Chapter 36

I WENT OUT INTO THE FRONT GARDEN with Mina. We sat on the front wall waiting for Dad’s car to turn into the street. The door was open behind us, letting a wedge of light out into the dark. Whisper came, slinking through the shadows below the wall. He sat below us, curled against our feet.

“What does it mean,” I said, “if Skellig eats living things and makes pellets like the owls?”

She shrugged.

“We can’t know,” she said.

“What is he?” I said.

“We can’t know. Sometimes we just have to accept there are things we can’t know. Why is your sister ill? Why did my father die?” She held my hand. “Sometimes we think we should be able to know everything. But we can’t. We have to allow ourselves to see what there is to see, and we have to imagine.”

We talked about the fledglings in the nest above us. We tried together to hear their breathing. We wondered what blackbird babies dreamed about.

“Sometimes they’ll be very scared,” said Mina. “They’ll dream about cats climbing toward them. They’ll dream about dangerous crows with ugly beaks. They’ll dream about vicious children plundering the nest. They’ll dream of death all around them. But there’ll be happy dreams as well. Dreams of life. They’ll dream of flying like their parents do. They’ll dream of finding their own tree one day, building their own nest, having their own chicks.”

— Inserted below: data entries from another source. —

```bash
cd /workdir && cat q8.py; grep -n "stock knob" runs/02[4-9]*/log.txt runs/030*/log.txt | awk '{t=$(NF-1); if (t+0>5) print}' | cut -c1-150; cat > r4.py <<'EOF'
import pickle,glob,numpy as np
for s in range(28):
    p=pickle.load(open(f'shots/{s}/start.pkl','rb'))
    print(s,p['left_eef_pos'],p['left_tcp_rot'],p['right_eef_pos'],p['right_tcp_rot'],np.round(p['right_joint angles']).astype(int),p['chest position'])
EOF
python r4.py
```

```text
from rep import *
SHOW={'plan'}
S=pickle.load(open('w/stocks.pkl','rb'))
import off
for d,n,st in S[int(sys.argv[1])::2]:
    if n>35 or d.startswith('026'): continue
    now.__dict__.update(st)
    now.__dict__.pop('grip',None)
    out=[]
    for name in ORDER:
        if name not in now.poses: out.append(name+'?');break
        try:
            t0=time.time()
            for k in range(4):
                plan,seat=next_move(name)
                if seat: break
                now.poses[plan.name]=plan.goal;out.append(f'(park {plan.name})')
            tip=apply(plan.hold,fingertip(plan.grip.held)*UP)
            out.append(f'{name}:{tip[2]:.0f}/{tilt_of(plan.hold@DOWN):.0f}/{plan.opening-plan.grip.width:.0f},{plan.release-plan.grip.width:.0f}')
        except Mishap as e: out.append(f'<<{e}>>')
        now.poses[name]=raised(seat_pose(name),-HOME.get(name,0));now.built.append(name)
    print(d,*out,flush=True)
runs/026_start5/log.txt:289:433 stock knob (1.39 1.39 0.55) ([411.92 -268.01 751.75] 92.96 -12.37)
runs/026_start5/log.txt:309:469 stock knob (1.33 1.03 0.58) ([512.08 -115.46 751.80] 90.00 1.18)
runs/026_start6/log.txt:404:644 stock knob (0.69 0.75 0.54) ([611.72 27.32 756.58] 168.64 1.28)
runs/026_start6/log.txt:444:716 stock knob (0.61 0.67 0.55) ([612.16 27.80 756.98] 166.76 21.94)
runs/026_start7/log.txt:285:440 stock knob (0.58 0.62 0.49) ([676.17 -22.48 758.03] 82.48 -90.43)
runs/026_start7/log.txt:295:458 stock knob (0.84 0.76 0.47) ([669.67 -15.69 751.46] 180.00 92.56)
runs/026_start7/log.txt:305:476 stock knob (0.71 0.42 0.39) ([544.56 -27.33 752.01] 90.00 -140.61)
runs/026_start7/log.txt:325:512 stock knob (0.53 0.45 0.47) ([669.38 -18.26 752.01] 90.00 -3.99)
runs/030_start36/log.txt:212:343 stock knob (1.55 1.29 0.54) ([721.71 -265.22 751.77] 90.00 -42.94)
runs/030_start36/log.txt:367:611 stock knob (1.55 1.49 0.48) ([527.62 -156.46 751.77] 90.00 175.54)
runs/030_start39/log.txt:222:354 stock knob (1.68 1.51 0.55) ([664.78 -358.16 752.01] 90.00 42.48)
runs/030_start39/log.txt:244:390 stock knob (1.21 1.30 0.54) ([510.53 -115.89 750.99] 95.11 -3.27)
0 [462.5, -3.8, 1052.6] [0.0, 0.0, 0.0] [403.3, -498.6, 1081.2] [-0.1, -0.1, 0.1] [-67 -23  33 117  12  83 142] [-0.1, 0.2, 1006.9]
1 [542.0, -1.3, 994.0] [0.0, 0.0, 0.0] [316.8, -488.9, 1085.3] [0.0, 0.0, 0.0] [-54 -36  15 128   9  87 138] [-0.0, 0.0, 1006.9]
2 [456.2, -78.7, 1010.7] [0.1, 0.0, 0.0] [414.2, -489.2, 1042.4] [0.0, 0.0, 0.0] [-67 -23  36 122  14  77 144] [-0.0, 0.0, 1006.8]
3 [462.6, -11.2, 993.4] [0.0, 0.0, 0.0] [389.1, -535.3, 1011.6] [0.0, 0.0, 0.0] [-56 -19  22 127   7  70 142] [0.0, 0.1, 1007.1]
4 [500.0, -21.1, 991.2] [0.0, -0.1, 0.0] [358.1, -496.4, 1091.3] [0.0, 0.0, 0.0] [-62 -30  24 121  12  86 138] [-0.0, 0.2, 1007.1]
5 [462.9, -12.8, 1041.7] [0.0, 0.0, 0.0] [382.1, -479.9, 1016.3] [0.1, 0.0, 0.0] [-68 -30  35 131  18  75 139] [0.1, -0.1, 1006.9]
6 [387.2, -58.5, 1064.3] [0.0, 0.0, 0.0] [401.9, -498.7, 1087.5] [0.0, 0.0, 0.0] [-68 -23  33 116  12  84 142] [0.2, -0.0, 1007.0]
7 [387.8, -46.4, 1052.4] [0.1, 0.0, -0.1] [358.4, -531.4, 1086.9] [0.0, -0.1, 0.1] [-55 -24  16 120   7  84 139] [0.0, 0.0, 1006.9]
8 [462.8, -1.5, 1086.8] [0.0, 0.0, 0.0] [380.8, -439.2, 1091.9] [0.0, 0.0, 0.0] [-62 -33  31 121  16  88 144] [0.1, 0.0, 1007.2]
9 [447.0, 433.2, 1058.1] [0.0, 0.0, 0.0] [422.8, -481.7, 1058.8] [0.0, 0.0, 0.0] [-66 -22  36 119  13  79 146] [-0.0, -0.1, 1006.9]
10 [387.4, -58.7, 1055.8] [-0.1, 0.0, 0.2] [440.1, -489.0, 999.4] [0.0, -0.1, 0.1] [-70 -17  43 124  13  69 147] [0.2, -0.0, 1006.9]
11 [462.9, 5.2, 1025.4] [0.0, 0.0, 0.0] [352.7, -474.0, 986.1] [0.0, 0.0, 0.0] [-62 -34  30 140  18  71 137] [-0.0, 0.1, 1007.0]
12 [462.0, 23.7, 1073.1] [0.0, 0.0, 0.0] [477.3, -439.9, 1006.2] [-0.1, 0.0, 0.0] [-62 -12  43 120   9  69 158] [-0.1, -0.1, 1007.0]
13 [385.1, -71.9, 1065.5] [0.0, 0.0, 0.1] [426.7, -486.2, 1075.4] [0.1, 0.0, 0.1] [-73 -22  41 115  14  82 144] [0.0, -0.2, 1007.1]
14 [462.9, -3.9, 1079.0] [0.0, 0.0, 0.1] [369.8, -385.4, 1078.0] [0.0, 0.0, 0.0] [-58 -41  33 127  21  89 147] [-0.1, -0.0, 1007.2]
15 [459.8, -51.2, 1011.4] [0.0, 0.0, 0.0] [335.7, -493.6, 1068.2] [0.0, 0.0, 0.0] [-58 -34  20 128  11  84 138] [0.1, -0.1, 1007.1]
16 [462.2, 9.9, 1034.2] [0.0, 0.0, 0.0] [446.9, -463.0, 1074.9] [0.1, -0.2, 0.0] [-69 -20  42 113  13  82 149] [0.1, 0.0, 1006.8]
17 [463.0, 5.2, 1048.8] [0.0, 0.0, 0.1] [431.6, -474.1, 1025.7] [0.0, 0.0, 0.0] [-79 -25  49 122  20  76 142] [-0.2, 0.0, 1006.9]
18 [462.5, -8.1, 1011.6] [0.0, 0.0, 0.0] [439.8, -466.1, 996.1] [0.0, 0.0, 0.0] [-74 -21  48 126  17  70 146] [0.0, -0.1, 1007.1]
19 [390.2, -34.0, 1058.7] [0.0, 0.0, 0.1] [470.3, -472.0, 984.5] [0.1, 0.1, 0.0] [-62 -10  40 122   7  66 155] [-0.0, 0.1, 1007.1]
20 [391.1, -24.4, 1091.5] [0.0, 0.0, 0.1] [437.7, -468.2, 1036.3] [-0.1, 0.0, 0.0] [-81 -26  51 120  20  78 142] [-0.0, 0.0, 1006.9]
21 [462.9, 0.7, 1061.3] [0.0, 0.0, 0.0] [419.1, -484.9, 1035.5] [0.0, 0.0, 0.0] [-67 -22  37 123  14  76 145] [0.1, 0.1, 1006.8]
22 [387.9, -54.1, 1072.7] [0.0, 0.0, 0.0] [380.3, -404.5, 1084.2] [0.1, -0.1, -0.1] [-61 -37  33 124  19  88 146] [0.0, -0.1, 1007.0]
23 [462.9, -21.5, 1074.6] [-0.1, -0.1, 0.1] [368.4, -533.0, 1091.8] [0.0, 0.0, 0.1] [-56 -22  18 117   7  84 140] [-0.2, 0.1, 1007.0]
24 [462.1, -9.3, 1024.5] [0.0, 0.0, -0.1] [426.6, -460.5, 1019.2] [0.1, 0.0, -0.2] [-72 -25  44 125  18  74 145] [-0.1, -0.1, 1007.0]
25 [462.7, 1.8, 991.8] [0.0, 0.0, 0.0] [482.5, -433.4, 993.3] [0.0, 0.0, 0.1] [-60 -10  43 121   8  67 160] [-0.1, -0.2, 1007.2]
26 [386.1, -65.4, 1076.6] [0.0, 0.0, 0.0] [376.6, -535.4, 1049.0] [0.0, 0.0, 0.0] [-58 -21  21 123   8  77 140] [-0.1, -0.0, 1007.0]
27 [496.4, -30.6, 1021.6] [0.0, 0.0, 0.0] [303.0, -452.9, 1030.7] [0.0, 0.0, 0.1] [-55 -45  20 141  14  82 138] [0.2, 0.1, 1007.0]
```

I held my hand to my heart. What would I feel when they opened the baby’s fragile chest, when they cut into her tiny heart? Mina’s fingers were cold and dry and small. I felt the tiny pulse of blood in them. I felt how my own hand trembled very quickly, very gently.

“We’re still like chicks,” she said. “Happy half the time, half the time dead scared.”

I closed my eyes and tried to discover where the happy half was hiding. I felt the tears trickling through my tightly closed eyelids. I felt Whisper’s claws tugging at my jeans. I wanted to be all alone in an attic like Skellig, with just the owls and the moonlight and an oblivious heart.

“You’re so brave,” said Mina.

And then Dad’s car came, with its blaring engine and its glaring lights, and the fear just increased and increased and increased.